1965年、米国の冷戦政策の中で、日本は韓国(分断された朝鮮半島の南半分)との間で国交を正常化したが、それは植民地支配を清算しての正常化、和解ではなく、冷戦の最前線で北朝鮮(朝鮮民主主義人民共和国、朝鮮半島の北半分)と対峙する韓国の軍政を支援し、米国の冷戦政策を支える戦略的意図をもって行われた。ここでも、日本は朝鮮半島の人々と和解する機会を逸した。

 本誌が、積極的に韓国の問題に取り組み始めたのはこの時期にあたる。
 本誌は、1945年末、戦争に対する反省に基づいて創刊された。編集にあたっての最大課題は、まず世界の平和の実現であり、日本の民主化であり、続いて核の廃絶であり、アジアの人々との和解・連帯であった。であったにもかかわらず、1960年代まで、本誌には、中国との国交正常化やベトナム戦争に対する関心に比べて、隣国である朝鮮(韓国・北朝鮮)に対する関心があまりに低かった。しかしそのことは本誌のみにとどまる問題ではなく、日本社会全体――そこには日本社会のあり方を批判してきた知識人や、社会党・労働運動などの革新側も含む――にも、同様のことが言えた。それに対する深刻な反省から、1970年前後に、本誌は朝鮮問題に本格的に取り組み始めるのである。
 日本は隣国である朝鮮半島の人々との間で、とりわけ北半部の人々との間で、短く見積もっても1910年(日韓併合)以来、侵略を開始した時点をとるなら1875年(江華島事件)以来、正常な、対等な関係を結んだことがない。1970年時点で95年、2003年現在で実に128年間である。これは驚くべき異常なことではないだろうか?またこれを異常なことという意識がないならば、それこそが異常なことといえないだろうか?
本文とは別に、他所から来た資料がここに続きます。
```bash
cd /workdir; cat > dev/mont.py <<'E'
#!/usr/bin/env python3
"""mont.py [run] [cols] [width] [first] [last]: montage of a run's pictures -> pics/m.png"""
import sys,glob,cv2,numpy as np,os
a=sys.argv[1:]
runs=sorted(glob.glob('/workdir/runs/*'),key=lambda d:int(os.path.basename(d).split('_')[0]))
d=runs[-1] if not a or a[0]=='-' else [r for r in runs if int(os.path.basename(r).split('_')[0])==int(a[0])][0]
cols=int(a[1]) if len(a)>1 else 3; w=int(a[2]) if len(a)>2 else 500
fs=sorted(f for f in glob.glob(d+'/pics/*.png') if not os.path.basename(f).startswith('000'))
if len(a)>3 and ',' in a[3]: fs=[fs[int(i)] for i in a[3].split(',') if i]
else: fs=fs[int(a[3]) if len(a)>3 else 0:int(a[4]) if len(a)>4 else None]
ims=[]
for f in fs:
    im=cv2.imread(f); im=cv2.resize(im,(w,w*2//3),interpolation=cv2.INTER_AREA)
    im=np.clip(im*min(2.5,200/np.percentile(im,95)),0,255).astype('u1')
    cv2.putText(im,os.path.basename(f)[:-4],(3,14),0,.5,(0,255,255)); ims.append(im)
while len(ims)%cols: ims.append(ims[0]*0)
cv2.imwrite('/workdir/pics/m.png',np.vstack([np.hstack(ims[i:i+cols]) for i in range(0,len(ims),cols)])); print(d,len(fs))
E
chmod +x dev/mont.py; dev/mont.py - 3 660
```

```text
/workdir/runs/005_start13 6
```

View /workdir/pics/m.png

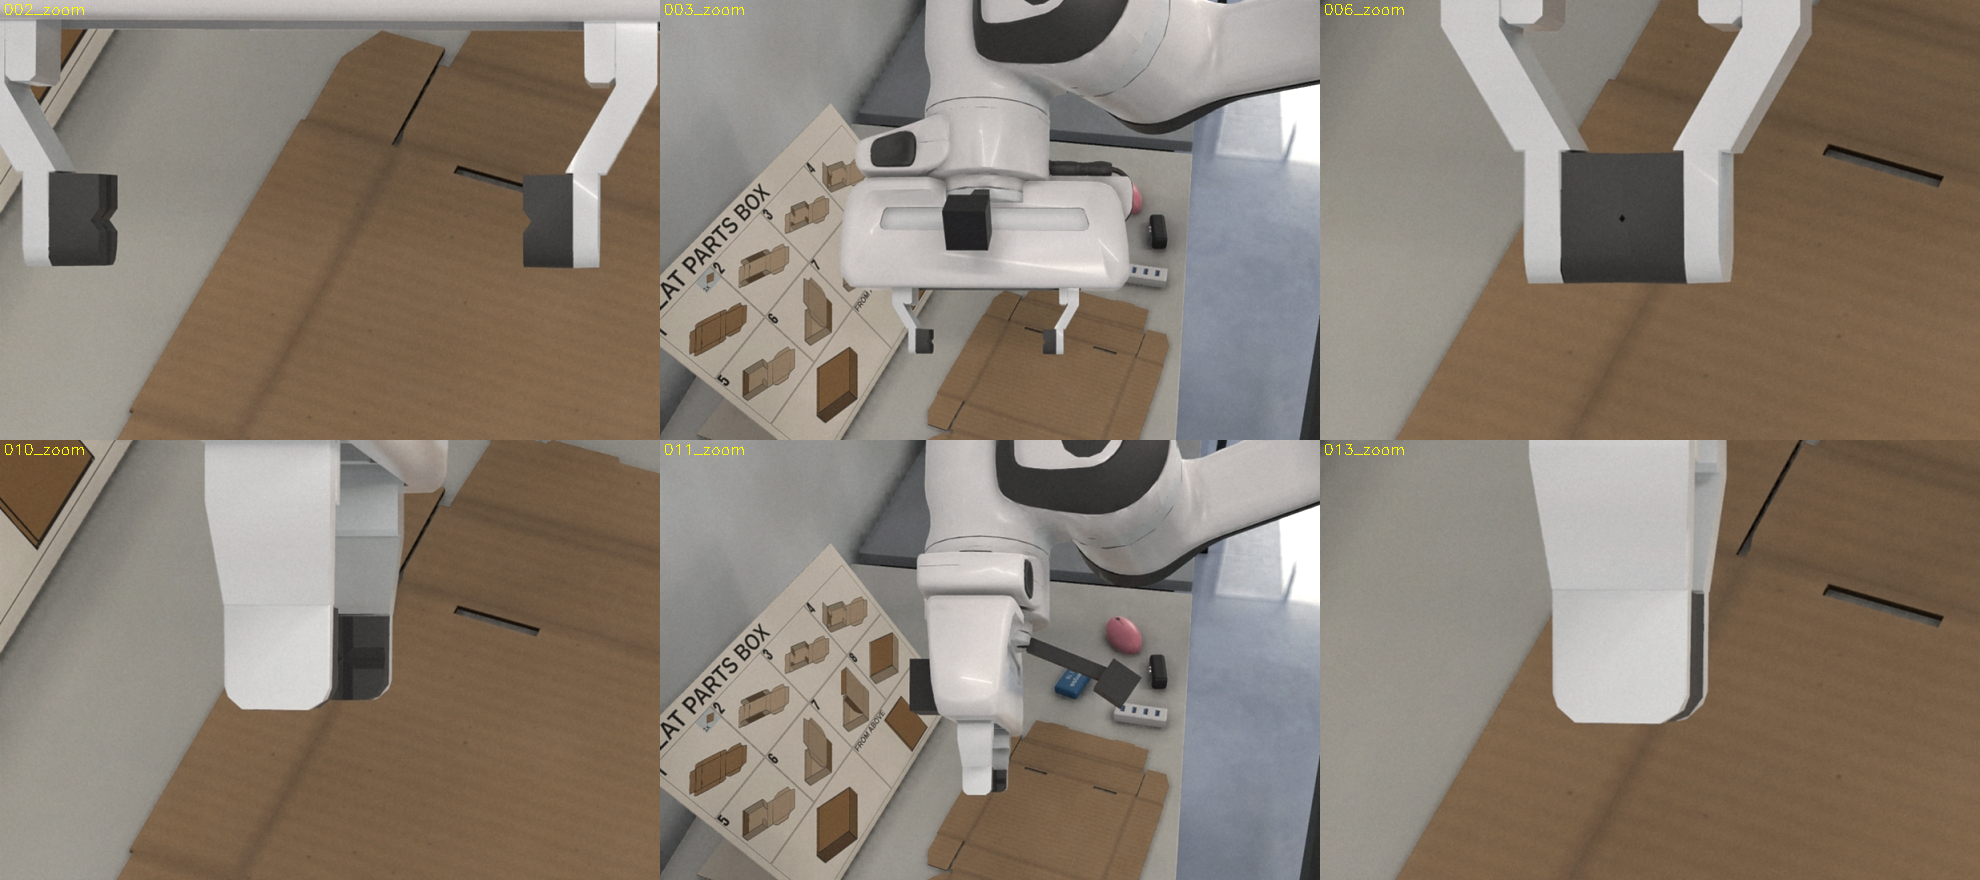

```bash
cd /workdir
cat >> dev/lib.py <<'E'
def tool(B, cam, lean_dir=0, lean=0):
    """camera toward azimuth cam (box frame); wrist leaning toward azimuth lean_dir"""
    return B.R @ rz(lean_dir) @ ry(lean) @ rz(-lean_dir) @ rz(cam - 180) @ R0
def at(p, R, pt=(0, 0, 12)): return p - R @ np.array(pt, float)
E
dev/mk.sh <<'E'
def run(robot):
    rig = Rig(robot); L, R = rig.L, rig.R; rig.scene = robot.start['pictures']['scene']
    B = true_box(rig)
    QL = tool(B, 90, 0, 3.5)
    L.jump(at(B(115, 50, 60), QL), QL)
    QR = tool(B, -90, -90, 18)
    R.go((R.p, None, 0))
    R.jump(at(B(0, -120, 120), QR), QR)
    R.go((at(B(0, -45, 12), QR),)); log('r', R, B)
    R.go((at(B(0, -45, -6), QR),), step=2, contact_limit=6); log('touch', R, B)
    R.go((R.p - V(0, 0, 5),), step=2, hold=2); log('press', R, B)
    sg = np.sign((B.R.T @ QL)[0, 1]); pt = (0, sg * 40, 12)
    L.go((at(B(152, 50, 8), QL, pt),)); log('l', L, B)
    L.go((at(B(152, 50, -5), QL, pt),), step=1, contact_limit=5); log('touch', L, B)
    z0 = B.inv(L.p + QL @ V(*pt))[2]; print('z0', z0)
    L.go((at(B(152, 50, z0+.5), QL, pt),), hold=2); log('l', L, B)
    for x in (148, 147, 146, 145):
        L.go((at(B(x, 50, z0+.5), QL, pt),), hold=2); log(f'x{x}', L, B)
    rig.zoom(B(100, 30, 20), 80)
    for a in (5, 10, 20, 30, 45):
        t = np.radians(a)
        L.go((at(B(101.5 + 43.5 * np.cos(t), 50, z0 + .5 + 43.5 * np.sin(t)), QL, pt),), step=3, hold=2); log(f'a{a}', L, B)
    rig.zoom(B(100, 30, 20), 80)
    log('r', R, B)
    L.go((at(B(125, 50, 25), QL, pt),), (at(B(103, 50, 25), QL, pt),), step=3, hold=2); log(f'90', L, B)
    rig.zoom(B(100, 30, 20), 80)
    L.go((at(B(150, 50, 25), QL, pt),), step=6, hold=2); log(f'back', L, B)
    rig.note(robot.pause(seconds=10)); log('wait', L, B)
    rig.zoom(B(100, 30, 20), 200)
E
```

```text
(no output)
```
 本誌が朝鮮との関係を日本の根深い問題と位置付け、これに取り組むのは、まずこの異常さを日本人が認識し、自らの責任で解決しようと努めること、そして私たちが踏みつけ奪おうとしてきた隣人と心の底から和解するためである。それが、日本近代史の最大の歪みを正し、日本人の中に道義と正義を回復することになる。北のためでも、南のためでもない。まず第一に、日本人自らのためである。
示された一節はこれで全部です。